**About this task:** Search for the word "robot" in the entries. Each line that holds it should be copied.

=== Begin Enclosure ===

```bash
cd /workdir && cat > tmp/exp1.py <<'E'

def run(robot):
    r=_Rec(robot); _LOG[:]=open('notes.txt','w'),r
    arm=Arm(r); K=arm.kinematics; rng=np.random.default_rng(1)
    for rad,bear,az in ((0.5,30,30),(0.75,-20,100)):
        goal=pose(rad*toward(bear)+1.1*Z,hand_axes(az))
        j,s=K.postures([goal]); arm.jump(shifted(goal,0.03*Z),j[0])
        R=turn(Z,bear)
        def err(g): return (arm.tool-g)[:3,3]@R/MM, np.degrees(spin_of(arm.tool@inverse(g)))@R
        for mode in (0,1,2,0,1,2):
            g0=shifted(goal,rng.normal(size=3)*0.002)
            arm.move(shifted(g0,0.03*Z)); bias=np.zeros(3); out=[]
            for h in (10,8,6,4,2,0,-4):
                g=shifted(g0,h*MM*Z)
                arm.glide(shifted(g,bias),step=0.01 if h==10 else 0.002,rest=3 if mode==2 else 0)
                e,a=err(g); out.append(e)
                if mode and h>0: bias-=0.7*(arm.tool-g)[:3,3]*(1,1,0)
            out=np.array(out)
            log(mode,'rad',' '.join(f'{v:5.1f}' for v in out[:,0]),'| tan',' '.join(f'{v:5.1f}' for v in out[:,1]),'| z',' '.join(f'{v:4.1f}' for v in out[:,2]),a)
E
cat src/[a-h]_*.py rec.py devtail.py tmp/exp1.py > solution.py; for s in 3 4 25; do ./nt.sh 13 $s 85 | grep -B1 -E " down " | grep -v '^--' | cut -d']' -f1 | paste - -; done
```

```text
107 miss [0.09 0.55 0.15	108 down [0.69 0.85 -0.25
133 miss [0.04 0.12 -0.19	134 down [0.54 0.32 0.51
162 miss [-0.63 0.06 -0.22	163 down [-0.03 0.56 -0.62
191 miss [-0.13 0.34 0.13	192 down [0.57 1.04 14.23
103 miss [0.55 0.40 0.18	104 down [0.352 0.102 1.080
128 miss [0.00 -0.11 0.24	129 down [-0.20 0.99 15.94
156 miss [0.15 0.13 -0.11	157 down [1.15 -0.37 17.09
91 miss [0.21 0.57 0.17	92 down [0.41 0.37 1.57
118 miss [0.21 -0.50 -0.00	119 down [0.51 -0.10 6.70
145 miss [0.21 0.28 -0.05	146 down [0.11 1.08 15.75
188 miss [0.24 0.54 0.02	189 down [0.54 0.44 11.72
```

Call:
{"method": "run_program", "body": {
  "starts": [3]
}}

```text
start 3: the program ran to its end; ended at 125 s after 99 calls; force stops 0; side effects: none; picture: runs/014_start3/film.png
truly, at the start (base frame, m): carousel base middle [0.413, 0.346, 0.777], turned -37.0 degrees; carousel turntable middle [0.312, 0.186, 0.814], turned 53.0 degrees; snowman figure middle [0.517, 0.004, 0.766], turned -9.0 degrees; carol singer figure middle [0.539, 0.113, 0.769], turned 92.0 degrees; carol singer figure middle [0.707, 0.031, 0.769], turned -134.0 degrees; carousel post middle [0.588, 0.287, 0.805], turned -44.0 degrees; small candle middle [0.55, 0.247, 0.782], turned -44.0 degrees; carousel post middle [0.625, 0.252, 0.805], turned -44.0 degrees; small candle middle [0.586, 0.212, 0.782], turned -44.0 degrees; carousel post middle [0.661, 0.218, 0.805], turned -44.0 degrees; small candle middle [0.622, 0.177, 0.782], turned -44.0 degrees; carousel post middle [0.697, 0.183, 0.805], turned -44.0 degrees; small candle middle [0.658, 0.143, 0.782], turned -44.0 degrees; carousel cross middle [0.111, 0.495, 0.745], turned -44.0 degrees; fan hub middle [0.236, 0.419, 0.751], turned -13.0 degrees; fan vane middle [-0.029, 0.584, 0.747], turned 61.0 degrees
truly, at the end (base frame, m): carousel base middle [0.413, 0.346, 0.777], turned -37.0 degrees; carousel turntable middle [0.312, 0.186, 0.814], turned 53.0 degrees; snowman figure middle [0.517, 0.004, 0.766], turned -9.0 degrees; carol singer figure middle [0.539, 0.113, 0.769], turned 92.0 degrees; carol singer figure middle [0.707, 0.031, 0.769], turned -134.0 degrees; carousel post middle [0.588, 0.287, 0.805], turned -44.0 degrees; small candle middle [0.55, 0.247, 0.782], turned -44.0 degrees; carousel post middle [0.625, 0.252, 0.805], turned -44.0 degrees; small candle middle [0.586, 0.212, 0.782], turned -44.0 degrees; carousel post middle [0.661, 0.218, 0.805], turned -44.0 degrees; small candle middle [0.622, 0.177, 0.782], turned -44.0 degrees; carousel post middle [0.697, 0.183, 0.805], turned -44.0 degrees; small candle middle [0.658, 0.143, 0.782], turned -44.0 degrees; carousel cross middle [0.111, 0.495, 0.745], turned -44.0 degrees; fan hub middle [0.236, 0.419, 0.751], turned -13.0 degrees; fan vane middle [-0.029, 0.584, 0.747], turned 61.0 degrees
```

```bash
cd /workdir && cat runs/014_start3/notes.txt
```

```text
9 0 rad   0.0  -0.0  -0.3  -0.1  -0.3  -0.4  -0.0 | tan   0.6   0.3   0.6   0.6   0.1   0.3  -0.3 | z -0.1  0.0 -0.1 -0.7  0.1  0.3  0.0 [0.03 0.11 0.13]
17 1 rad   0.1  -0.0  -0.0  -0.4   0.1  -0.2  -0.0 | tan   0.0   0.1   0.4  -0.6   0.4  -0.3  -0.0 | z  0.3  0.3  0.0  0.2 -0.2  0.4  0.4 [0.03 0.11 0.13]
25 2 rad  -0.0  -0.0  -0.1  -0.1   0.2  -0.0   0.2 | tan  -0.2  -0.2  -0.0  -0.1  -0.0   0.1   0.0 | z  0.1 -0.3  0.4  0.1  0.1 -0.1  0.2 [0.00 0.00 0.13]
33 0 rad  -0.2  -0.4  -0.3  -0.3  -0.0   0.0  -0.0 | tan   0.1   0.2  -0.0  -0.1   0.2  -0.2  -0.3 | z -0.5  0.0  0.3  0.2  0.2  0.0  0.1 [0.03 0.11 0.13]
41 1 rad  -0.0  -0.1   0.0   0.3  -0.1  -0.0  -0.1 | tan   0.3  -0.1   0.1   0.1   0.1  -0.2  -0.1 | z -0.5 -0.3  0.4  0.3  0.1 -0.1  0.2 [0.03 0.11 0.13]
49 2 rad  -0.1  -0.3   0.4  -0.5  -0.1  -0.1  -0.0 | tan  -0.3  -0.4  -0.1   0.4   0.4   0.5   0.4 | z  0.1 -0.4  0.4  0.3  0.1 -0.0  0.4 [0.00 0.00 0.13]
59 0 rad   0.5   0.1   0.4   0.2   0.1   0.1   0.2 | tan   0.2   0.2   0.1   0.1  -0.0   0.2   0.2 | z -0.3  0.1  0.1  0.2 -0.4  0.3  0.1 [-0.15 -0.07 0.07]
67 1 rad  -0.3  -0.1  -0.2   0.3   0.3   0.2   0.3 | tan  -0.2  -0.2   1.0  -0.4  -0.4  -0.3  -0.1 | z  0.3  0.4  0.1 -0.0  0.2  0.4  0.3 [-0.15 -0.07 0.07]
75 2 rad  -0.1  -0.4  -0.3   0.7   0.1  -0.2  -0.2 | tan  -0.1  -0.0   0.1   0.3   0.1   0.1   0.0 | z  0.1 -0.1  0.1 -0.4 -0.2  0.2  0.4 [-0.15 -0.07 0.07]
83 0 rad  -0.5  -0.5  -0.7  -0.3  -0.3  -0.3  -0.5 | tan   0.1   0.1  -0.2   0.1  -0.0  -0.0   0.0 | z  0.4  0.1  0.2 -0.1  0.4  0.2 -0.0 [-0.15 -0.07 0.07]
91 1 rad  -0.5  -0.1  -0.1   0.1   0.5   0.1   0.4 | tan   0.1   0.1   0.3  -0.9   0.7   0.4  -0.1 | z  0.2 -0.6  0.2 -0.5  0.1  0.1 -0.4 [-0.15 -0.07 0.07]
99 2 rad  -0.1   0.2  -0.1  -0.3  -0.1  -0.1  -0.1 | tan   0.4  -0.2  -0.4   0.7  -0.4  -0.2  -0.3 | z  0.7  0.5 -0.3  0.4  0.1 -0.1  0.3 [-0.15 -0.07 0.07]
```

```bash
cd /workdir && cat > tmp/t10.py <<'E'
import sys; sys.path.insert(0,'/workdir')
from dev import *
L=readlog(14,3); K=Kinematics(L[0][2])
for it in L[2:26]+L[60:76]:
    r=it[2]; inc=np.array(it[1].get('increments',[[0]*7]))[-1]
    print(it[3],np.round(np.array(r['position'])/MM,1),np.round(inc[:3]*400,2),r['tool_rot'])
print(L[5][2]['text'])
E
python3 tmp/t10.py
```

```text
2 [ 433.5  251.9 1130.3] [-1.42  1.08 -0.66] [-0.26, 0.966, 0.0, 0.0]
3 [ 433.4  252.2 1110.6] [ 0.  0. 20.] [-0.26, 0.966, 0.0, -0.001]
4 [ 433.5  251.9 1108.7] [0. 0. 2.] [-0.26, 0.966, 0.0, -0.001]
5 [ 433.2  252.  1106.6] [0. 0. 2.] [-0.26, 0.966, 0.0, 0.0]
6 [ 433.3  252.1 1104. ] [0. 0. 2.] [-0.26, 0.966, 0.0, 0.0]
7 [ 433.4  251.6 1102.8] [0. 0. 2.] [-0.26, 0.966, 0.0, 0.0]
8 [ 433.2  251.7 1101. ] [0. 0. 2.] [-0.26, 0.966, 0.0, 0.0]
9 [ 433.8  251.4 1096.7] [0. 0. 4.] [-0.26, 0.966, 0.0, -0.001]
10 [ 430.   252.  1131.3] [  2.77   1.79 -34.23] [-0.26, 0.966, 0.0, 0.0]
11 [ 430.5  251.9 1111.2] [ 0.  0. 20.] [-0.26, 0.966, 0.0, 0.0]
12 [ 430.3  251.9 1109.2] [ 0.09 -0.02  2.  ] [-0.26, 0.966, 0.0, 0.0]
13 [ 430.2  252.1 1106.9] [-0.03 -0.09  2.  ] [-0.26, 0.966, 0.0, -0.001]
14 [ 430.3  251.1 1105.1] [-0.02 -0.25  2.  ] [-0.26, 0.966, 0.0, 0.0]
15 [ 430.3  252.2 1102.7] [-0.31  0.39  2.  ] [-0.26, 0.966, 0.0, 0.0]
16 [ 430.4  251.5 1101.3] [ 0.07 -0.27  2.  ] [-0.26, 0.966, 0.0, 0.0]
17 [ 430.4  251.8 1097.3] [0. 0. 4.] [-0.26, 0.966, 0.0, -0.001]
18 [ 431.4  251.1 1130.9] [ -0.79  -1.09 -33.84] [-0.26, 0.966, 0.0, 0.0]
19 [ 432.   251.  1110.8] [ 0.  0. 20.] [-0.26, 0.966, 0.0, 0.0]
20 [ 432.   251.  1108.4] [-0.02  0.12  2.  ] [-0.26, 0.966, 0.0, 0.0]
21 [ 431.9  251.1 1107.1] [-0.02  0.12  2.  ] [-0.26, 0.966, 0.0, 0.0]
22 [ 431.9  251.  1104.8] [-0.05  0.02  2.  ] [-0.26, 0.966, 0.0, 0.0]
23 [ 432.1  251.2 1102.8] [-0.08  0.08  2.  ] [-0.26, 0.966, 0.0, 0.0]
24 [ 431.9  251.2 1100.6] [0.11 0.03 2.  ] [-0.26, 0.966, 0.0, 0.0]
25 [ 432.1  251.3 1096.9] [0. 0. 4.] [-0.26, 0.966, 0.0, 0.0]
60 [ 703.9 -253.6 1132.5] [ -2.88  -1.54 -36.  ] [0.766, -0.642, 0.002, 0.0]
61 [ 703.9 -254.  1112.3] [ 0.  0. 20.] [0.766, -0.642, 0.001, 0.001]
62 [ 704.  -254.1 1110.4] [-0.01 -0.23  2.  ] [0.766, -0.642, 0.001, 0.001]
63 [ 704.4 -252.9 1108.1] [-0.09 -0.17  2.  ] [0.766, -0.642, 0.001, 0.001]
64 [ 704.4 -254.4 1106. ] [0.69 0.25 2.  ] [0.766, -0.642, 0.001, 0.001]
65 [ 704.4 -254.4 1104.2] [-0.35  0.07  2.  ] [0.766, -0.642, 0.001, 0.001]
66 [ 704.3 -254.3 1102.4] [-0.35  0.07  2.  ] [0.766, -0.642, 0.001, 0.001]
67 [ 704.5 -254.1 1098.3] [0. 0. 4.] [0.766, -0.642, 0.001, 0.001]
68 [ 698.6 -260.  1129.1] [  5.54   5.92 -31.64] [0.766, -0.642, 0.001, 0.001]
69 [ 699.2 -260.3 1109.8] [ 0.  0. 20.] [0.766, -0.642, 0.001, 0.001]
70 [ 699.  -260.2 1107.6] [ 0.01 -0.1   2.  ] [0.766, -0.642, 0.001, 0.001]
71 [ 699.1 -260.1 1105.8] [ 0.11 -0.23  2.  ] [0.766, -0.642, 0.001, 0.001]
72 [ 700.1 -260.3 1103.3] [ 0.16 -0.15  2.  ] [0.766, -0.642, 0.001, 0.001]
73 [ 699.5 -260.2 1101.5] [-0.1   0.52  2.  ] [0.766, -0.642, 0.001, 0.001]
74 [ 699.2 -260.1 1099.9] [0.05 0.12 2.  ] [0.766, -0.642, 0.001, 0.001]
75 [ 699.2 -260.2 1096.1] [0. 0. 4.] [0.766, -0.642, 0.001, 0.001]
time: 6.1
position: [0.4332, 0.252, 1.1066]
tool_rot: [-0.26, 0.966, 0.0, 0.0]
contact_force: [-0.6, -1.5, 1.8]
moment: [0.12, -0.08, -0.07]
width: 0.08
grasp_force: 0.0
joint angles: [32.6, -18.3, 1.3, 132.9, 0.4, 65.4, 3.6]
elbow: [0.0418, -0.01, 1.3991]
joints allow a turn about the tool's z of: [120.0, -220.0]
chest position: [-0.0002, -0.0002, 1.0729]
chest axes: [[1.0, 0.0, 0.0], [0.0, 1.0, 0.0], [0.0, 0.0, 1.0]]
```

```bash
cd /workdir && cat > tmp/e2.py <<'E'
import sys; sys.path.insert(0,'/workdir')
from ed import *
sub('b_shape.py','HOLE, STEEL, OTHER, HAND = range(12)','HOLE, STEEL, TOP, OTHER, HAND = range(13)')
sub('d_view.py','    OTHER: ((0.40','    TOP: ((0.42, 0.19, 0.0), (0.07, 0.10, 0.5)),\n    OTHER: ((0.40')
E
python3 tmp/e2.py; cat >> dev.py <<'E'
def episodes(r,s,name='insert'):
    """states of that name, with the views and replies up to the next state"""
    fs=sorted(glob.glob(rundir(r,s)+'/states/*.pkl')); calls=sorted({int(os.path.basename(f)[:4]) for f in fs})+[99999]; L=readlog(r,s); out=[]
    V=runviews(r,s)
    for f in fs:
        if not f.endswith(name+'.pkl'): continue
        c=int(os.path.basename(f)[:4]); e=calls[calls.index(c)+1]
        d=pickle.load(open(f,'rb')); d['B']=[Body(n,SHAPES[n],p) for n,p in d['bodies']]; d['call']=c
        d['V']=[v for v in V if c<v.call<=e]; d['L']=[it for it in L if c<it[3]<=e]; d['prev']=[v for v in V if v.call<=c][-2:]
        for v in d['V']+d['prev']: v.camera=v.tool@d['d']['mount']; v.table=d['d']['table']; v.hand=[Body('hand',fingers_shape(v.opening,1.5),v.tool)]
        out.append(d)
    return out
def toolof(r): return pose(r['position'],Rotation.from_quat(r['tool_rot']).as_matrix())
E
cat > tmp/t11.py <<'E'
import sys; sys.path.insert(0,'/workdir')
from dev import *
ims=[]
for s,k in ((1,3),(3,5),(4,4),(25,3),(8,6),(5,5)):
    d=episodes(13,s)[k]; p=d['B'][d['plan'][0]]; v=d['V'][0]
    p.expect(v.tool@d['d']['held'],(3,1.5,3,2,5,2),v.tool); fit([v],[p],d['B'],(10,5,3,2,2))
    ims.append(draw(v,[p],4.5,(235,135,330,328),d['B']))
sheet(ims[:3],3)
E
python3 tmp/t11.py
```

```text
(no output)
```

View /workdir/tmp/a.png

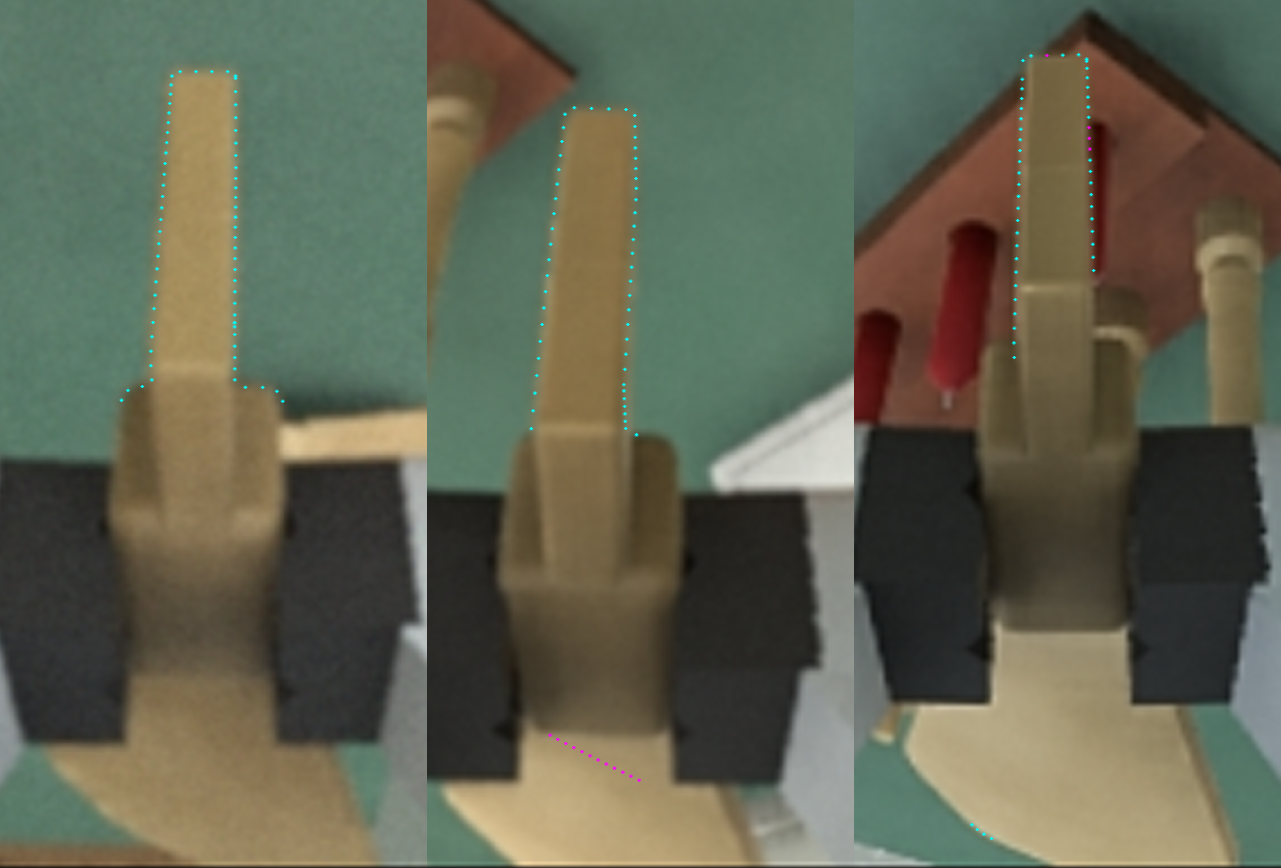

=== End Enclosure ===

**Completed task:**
def run(robot):
    r=_Rec(robot); _LOG[:]=open('notes.txt','w'),r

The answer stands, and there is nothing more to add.